Rail 106 can include LEDs 151, communication channel 141, and/or
power channels 146, 148. LEDs 151 can be similar to or the same as
LEDs 150. Communication channel 141 and power channels 146, 148 can
be similar to communication channel 140 and power channels 145,
147, respectively. Communication channel 141 can be communicatively
coupled with communication module 125. Power channel 146 can be a
power channel and can be electrically coupled with power supply
120.
[0056] Power supply 120 can provide power to rail 106 to power LEDs
151 via power channel 148 and/or to another node coupled with rail
106 via power channel 146. In some embodiments, various node
modules and/or components can receive AC power without going
through power supply 120. Power supply 120 can be coupled with
power channels 146, 148 through connector 156. Power supply 120 can
power all or a portion of the LEDs 151 disposed within rail 106.

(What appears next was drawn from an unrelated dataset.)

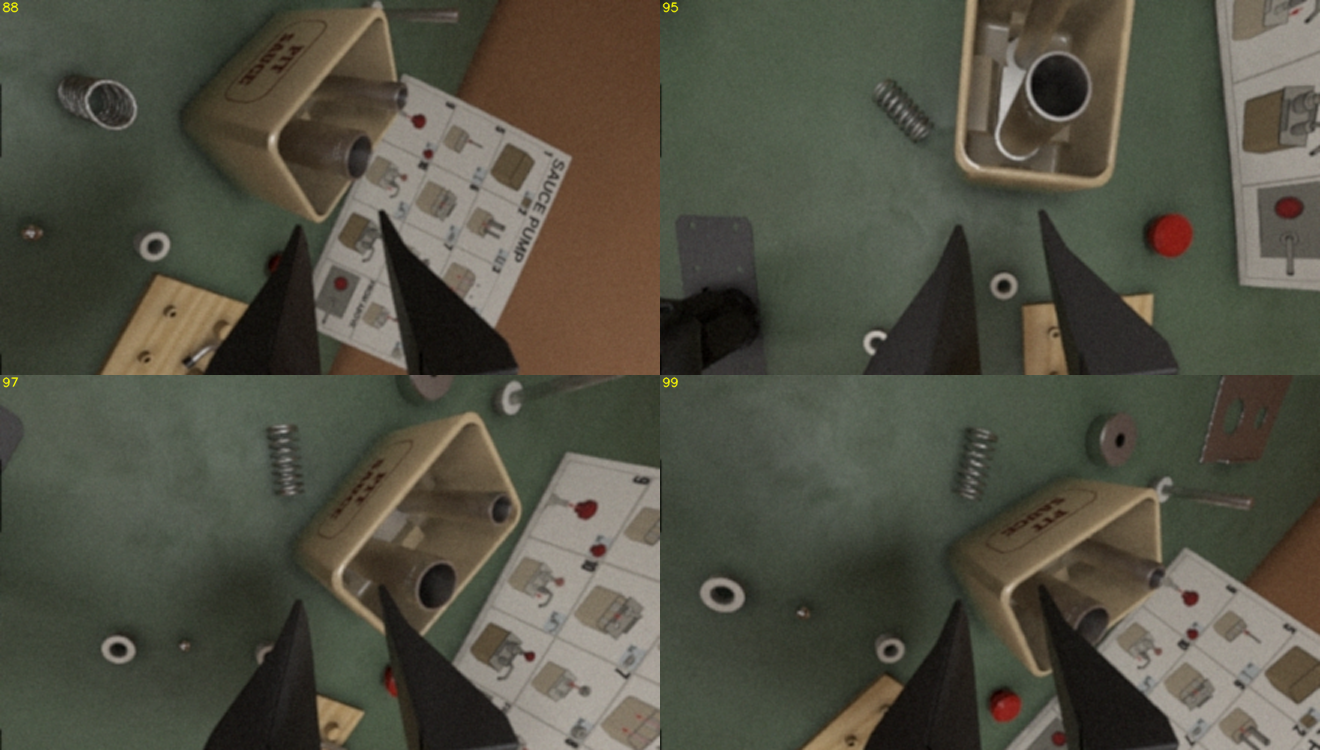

Power supply 120 can also power another device coupled with rail
106 using power channel 146. Controller 115 can control whether
and/or when electricity is sent through power channel 146 and/or
used to power LEDs 151 via power channel 148. Controller 115 can
also control communication through rail 106 using communication
channel 141. Power supply 120 and/or controller 115 can work
singularly or in conjunction to control power to LEDs 151.
[0057] FIG. 3 is a block diagram of node 110 coupled with third
rail 107. While node 110 is shown coupled with one, two and three
rails in the first three figures, any number of rails can be
coupled with node 110. Rail 107 can be similar or different than
rails 105, 106. Any number of LEDs and/or channels may be provided.
Rail 107 may or may not be coupled with another node.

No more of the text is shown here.